Economic convergence

Economic convergence

The world of automation is already changing society.

Having a bent for maths and statistics, I decided to take a look at comparing a couple of the jobs with those we could expect to see in 20 years time.

Service Workers I started with the total costs with a prediction based on past increases for fast-food workers. The data is sourced from the US Department of Labor, and the statistics are publicly available there.

The time range is from 1990 to 2025. The top of the green section provides a 5% confidence interval for the high range of total employee costs (holidays, sick days, etc.) The lower range (above the blue section) is the lower range 5% salary.

I have done the same based on calculations of robotic costs from a number of industrial robotic corporations. These range from ones I have noted and include those such as iRobot.

We see in the graph below that the overlap has already occurred.

This is much clearer in the following display where we have only the mean costs for workers and robotic devices compared.

From this, we can see that the cost of using people in the fast food industry was actually greater than automation from 2009.

We can expect those new automated systems to start moving into the city ecosystem very quickly as new markets open and the economics start to be seen.

This is of course one of the reasons some other parts of society have been changing. All of the following organizations also fall into the economically non-viable category already and would actually make more sense as an automate system:

    • video stores
    • music stores
    • book stores
    • supermarkets
    • fast food

One reason we are not here at this point is the sunk costs that have already been invested. These existing stores and franchises do make money (although at a greater overhead), and there are costs in moving from an existing model to a new one.

That stated, I would not be looking to sink funds into a new food franchise right now. Not unless it is a little novel and far more automated.

Skilled workers On the other side, this study has taken airline pilots as a skilled-work base that could be automated. Based on the automation of many systems and the use of software for US drones, we can see the ability to replace pilots with automated systems.

We will look at the costs of employing a pilot against an automated system. There is a requirement for a co-pilot as well, and this does increment the cost.

We again see a steady rise in the cost of these highly skilled individuals.

At the same time and with the same 5% confidence intervals, we see the costs of automated robotic systems decreasing.

We see for this industry, the effects of better automated systems are having a far greater impact.

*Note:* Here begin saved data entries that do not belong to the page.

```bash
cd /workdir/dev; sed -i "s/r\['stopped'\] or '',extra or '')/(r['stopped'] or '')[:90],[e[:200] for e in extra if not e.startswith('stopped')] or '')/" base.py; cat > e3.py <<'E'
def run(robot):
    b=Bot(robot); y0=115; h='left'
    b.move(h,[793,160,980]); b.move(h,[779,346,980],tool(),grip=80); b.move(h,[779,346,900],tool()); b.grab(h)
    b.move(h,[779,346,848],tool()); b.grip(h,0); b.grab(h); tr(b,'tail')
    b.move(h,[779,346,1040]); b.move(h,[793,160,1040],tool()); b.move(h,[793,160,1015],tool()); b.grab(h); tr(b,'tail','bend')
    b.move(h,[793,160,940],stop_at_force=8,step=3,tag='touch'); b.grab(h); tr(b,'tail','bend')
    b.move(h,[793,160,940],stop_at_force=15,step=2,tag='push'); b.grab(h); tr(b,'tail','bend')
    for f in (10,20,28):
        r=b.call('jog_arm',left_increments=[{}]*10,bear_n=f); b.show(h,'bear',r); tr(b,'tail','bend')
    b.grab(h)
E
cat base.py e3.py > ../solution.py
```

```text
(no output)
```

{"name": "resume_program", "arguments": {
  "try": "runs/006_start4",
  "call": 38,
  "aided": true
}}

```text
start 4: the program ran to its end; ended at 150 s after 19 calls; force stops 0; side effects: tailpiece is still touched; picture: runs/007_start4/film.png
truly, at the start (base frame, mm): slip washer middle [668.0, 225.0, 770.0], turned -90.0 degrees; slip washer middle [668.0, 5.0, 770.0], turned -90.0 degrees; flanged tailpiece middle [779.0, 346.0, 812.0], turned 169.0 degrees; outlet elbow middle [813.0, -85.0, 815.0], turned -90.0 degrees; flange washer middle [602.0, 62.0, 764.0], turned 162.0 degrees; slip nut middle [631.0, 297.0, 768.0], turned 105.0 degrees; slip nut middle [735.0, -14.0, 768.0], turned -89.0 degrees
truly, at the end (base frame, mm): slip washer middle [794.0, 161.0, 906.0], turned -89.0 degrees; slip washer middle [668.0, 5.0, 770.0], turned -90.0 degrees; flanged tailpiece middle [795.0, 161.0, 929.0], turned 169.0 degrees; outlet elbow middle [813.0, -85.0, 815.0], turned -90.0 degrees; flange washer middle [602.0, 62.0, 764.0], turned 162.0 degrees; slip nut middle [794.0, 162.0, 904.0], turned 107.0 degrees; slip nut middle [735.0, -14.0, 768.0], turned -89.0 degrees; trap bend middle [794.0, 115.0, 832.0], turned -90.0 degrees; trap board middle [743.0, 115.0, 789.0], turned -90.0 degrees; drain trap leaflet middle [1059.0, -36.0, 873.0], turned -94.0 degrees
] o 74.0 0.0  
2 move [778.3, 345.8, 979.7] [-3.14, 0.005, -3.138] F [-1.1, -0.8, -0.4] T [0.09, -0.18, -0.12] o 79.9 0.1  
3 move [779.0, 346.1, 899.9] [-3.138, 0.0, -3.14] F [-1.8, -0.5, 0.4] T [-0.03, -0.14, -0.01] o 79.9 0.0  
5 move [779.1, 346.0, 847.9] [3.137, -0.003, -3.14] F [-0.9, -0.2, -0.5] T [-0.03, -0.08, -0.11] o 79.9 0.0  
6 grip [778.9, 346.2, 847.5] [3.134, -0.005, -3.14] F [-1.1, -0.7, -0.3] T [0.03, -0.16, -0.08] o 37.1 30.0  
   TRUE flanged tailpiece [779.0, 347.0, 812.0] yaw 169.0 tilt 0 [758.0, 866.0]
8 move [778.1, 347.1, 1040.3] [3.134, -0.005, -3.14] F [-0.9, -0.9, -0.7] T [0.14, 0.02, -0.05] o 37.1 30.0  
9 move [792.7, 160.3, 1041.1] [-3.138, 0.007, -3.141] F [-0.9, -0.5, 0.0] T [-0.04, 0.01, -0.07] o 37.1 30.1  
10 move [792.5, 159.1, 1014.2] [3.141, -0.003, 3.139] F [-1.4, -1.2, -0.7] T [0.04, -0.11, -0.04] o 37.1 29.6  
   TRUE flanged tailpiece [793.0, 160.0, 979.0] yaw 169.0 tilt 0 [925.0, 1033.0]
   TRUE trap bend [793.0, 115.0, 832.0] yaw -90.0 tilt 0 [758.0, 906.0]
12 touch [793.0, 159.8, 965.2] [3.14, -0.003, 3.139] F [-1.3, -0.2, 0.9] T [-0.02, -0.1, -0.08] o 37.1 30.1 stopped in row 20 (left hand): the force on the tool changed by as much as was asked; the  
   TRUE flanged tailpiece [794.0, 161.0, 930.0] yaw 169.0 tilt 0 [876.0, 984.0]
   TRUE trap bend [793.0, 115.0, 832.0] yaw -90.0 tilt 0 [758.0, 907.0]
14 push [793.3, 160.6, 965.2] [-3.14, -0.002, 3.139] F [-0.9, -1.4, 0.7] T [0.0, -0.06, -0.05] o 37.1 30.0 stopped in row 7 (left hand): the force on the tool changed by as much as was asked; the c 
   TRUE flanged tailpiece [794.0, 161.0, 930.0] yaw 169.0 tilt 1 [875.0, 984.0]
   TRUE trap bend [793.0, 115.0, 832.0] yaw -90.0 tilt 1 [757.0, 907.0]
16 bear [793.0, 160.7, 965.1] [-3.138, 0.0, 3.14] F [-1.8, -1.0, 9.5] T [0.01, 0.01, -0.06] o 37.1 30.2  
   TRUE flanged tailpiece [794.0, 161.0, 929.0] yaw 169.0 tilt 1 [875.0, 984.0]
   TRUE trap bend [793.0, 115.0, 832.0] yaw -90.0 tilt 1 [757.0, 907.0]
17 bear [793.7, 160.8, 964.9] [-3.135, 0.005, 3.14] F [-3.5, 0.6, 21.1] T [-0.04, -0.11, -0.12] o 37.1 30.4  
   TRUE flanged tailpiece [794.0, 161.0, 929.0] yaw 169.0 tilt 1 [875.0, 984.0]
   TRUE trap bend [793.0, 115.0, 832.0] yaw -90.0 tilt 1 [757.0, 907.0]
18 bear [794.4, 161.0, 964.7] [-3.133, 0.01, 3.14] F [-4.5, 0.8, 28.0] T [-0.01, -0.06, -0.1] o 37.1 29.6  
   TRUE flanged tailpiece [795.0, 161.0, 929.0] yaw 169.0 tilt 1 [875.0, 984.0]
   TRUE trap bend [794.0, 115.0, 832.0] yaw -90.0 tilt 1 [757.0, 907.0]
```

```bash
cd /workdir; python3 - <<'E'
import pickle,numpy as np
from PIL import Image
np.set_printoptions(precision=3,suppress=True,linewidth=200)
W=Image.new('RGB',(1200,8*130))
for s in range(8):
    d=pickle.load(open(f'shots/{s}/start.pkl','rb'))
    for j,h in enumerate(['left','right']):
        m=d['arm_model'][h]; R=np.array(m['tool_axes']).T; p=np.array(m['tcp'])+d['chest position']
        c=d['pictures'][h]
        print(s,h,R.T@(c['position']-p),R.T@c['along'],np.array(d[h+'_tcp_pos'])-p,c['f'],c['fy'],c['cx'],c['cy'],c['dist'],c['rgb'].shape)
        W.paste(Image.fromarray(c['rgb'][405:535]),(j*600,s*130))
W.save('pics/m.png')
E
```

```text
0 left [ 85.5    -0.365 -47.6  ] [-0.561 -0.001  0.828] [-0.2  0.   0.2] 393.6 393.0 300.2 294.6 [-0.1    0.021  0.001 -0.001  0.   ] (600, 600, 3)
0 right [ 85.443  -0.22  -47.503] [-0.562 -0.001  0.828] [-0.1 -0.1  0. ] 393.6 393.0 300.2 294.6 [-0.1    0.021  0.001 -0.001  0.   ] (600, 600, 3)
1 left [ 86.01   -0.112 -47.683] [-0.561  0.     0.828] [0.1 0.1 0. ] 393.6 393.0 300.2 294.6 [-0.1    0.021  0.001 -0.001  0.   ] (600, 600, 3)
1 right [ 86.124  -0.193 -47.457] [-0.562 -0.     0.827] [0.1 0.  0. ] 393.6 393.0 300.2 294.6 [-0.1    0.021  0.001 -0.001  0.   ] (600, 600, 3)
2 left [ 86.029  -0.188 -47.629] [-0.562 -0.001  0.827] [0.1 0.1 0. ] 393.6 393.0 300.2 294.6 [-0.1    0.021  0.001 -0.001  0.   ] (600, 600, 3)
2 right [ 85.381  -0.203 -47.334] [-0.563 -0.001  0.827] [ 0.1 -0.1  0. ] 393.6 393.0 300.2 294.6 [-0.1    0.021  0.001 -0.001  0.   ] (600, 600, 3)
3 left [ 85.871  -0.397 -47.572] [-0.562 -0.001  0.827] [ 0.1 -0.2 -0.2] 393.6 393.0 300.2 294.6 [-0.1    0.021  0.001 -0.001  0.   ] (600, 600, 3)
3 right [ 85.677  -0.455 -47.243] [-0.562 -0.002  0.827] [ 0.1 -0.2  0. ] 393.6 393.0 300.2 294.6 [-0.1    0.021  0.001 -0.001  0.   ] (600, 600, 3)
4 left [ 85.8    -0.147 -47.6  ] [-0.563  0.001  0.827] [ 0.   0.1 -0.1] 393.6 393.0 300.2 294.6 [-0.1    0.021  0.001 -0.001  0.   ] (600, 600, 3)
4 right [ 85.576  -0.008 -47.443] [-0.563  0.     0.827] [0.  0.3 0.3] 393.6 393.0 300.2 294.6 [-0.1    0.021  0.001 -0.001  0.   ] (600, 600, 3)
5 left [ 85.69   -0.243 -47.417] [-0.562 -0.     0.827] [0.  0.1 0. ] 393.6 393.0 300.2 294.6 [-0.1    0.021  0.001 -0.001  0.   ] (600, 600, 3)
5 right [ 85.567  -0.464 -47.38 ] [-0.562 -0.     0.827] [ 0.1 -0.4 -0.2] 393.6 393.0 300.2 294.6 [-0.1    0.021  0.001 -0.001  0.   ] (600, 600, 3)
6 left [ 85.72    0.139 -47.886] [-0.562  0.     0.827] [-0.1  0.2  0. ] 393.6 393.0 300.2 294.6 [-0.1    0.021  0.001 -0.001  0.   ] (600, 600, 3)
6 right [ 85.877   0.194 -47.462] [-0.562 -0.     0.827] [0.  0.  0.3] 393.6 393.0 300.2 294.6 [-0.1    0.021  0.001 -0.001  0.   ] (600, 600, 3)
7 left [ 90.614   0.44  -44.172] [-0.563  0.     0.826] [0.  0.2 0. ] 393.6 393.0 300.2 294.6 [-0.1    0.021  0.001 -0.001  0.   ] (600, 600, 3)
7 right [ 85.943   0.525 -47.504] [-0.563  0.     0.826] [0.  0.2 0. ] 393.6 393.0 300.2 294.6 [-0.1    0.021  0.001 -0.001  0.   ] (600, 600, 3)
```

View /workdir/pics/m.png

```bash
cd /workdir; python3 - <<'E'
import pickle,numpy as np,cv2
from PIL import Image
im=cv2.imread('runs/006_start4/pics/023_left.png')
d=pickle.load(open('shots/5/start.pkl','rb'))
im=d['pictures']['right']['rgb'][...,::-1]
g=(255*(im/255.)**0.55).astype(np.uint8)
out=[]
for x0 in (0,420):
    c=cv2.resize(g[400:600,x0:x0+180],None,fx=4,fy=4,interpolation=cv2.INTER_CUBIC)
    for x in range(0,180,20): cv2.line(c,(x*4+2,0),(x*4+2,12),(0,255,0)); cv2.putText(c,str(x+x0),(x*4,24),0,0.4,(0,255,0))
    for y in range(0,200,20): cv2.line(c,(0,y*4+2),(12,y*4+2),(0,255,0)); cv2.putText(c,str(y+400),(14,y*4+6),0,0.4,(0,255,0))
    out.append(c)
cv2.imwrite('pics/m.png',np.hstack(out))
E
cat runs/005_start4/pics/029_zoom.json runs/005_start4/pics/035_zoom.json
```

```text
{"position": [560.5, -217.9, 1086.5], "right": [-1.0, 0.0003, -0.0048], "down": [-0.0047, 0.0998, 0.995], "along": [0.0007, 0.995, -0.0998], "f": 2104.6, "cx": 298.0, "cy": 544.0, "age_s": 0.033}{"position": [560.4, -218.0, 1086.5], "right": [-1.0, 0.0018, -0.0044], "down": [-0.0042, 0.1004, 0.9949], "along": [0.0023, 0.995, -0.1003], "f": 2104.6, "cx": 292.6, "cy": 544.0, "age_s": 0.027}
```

The economics are rapidly converging to a point where it makes an infeasible system possible.

We do however need to change the axis as the exponential decrease in costs is far more significant in this environment.

Extending the axis, we see that for the highly skilled pilot the estimated time for convergence is someplace between 2019 and 2022. And a view of just the mean costs again has to be re-positioned so that we can see this better.

The future is radically different to today

Just looking at the mean costs again, we see that automated systems become more economically viable somewhere in the 2020s.

The difficulty will not be the economics, but in the uptake of these systems. People will be hesitant at first, but once one airline starts changing, the economics of this process will result in a rapid convergence towards all airlines automating.